The computing power of quantum technology can revolutionise our everyday lives, create a new branch of industry in Finland and provide solutions to the challenges facing humankind, such as climate change. We do not know exactly what the consequences of quantum computers will be, but it will be something gigantic. Special expertise is springing up fast in Finland at universities, VTT and companies – now is the time to invest in development and ensure that we are among the drivers of the quantum revolution.
I was a 7-year-old little boy when I bought my first pocket calculator with pocket money from my parents. The device was magical: it computed any calculation instantly.
At that time, in 1973, only 25 years had passed since the invention of the first transistor. Today, the same technology – transistors and microcircuits – enables not only calculators, but the ubiquitous presence of electronics and digitalisation. Our everyday tools, the laptop and the smartphone, contain billions of transistors. They allow us to connect with anyone on the other side of the globe, watch thousands of films on Netflix, or order a 3D printer from China to our door. The fast, cheap and high computing power enabled by transistors has permanently revolutionised our everyday lives.
The next fundamental revolution – quantum technology – is already on its way. The “transistors” of the quantum world are being developed right now: basic technology that makes quantum computing possible. While the transistors of current computers generate digital bits, ones or zeros, a quantum computer calculates in qubits, which can be in superposition, that is, a mix of one and zero at the same time. As a result, quantum computers will be capable of massive computing power: for example, last year, Google announced that its quantum computer had calculated in 200 seconds what would have taken the best supercomputer 10,000 years to do.
Quantum computers are already being developed – also in Finland
The first quantum computers are already in development around the world. For the time being, they are the size of a room, enormously expensive, operate unreliably, and cannot do anything very useful – just like the first computers back in their day.
It is still worth it trying to catch this gigantic fish. Technology giants like IBM, Microsoft and Google, as well as the Chinese state, are taking part in the development race with stakes in the tens of billions. Quantum computers are being built here in Finland as well. A start-up company called IQM is implementing research carried out by VTT and Aalto University, i.e. developing a quantum computer that would be useful outside research institutes, too. VTT has long-standing experience in the design and manufacture of, for example, superconducting circuits, low-noise amplifiers and photonics components. All of these technologies are needed to build quantum computers.
Quantum technology is still in its infancy, and that is why now is just the right time to invest in its development in Finland. If we move fast enough, Finland can grab a slice of the growth of quantum technology, and a whole new branch of industry can emerge here. Just like how investments in the development of computers back in the day gave rise to Finland’s first computer and PC, ESKO and MikroMikko, which generated electronics industry in Finland and eventually brought forth the successful growth story of Nokia. The result was prosperity and growth for the whole of Finland.

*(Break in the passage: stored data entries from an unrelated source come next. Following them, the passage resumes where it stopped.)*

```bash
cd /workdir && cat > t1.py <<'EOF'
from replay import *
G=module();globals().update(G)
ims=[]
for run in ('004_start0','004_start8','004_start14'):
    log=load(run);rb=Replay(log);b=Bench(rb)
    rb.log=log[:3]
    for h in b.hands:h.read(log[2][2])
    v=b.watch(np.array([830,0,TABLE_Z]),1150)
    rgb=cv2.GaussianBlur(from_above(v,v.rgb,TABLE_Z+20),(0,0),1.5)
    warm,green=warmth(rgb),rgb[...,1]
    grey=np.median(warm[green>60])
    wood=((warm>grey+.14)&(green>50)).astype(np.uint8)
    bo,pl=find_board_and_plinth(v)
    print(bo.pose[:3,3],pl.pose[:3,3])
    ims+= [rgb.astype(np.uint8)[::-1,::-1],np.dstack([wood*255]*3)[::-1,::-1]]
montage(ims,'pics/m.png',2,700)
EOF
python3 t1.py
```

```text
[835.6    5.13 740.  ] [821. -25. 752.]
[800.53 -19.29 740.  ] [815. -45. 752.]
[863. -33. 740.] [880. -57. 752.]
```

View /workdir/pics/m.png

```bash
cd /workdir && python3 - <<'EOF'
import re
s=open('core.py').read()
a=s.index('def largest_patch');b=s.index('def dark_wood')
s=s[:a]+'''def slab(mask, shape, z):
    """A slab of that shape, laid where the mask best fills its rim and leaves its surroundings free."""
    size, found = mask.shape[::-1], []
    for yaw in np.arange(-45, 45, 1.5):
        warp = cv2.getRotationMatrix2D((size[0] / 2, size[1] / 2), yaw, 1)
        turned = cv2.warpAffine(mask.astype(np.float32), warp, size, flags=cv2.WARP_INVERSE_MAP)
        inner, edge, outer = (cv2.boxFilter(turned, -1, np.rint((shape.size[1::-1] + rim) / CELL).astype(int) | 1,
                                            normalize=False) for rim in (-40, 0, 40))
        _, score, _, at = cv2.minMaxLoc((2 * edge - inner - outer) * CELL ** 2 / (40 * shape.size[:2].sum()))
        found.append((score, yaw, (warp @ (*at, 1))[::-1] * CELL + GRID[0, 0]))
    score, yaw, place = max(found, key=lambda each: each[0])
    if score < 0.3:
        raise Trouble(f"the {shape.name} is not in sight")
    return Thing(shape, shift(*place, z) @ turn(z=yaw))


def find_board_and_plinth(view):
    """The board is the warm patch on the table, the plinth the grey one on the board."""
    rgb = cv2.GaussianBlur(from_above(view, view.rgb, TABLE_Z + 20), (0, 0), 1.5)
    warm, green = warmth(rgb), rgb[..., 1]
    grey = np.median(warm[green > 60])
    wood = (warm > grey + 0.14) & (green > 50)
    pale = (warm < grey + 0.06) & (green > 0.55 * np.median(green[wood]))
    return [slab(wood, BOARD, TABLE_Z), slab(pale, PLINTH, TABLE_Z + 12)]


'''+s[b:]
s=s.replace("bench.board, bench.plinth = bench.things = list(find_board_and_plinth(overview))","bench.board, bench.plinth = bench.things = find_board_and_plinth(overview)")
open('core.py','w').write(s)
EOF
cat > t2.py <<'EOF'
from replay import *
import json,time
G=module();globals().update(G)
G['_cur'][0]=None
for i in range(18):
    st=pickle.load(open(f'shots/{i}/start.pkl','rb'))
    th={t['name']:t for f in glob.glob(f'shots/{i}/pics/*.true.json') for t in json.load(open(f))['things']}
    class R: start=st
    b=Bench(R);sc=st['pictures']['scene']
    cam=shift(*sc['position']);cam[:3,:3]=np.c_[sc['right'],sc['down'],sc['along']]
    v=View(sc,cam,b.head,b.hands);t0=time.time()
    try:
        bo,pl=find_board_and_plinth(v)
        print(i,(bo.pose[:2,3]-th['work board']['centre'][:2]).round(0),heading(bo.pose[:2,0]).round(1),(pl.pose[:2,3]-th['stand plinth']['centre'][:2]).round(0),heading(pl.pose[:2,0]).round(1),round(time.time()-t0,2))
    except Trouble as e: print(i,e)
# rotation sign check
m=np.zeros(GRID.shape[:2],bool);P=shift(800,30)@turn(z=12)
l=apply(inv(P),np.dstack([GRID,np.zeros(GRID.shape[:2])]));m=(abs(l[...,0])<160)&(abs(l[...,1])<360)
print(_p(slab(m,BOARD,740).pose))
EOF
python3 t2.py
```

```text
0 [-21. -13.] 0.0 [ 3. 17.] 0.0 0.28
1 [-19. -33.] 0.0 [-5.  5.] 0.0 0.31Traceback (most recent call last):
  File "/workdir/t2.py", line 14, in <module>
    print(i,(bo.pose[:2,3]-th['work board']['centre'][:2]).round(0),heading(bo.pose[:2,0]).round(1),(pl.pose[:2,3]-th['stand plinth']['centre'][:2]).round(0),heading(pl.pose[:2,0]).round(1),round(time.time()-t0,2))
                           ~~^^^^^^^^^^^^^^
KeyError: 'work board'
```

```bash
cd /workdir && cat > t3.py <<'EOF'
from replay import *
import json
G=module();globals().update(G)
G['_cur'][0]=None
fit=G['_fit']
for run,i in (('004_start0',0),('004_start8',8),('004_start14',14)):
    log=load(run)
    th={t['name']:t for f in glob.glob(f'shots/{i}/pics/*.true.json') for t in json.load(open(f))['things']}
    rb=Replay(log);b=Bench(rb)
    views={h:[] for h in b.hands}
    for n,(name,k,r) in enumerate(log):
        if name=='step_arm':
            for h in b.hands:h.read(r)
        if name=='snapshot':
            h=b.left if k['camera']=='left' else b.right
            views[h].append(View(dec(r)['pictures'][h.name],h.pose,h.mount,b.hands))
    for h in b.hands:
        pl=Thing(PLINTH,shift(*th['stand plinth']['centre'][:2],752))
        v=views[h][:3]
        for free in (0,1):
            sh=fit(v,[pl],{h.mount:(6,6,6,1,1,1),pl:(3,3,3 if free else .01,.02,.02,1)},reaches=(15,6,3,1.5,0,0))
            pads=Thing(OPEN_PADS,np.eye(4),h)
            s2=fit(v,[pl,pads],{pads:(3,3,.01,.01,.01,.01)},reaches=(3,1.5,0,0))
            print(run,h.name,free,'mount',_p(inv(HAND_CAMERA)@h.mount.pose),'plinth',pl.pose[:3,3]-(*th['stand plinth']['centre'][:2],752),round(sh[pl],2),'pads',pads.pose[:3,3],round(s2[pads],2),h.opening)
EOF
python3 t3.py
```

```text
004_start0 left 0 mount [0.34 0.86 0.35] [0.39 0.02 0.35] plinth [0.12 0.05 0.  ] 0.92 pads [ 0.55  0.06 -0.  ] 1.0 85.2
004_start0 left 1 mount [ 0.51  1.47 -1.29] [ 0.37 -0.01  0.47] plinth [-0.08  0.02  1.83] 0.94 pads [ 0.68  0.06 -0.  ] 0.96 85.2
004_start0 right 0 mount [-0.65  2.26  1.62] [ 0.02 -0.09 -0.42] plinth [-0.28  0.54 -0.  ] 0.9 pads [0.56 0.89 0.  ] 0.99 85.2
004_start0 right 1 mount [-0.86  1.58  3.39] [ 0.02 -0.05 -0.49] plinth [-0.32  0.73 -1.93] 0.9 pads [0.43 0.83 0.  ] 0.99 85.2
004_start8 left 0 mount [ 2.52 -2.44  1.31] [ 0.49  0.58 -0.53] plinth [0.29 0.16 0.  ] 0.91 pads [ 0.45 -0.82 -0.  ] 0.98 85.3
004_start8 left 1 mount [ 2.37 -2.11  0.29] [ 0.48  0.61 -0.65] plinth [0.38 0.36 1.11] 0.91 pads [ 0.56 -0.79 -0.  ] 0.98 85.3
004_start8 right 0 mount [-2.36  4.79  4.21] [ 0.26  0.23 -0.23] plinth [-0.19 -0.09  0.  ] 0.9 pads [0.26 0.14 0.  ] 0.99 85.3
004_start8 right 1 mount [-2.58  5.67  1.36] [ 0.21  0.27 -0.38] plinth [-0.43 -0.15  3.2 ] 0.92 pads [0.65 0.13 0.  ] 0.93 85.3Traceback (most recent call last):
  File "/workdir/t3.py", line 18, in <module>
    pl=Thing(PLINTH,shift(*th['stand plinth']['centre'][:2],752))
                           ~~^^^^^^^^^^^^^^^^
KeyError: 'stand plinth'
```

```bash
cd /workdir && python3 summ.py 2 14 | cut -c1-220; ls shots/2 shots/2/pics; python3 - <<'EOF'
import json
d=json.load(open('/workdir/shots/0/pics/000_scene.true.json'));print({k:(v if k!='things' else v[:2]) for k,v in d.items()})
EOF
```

We at VTT want to serve as playmakers to ensure the benefits of quantum computers for society and businesses – and to create sustainable growth.
Solutions to the great challenges facing humankind from quantum technology?
But what would we do with the astoundingly powerful quantum computing? Quantum computing is not yet suitable for everything, but it is already known to be superior in some tasks when compared to today’s technology.
The most interesting thing is how quantum technology could serve as a tool for solving the gigantic challenges facing humankind. Quantum computers could, for example, accelerate the development of breakthrough drugs by modelling molecules, or help find efficient and inexpensive ways to bind large amounts of carbon dioxide from the atmosphere – thus combating climate change. They could be used to support the development of emission-free energy and sustainable material production. Perhaps this new kind of super-efficient computation could help solve humankind’s toughest equation: how to accommodate the rise in people’s standard of living and economic growth within the limits of the Earth’s carrying capacity.
However, the truth is that we do not yet know what quantum technology will be used for. The inventors of transistors could not have imagined our current everyday life with smartphones in the 1940s, either. What technology is used for depends on the choices of us humans.
I hope that if I have an unprecedentedly powerful quantum computer (perhaps called a quantum phone) in my pocket instead of a calculator or a telephone in the 2050s, it will offer me something more amazing than just entertainment and consumption – a genuinely sustainable everyday life.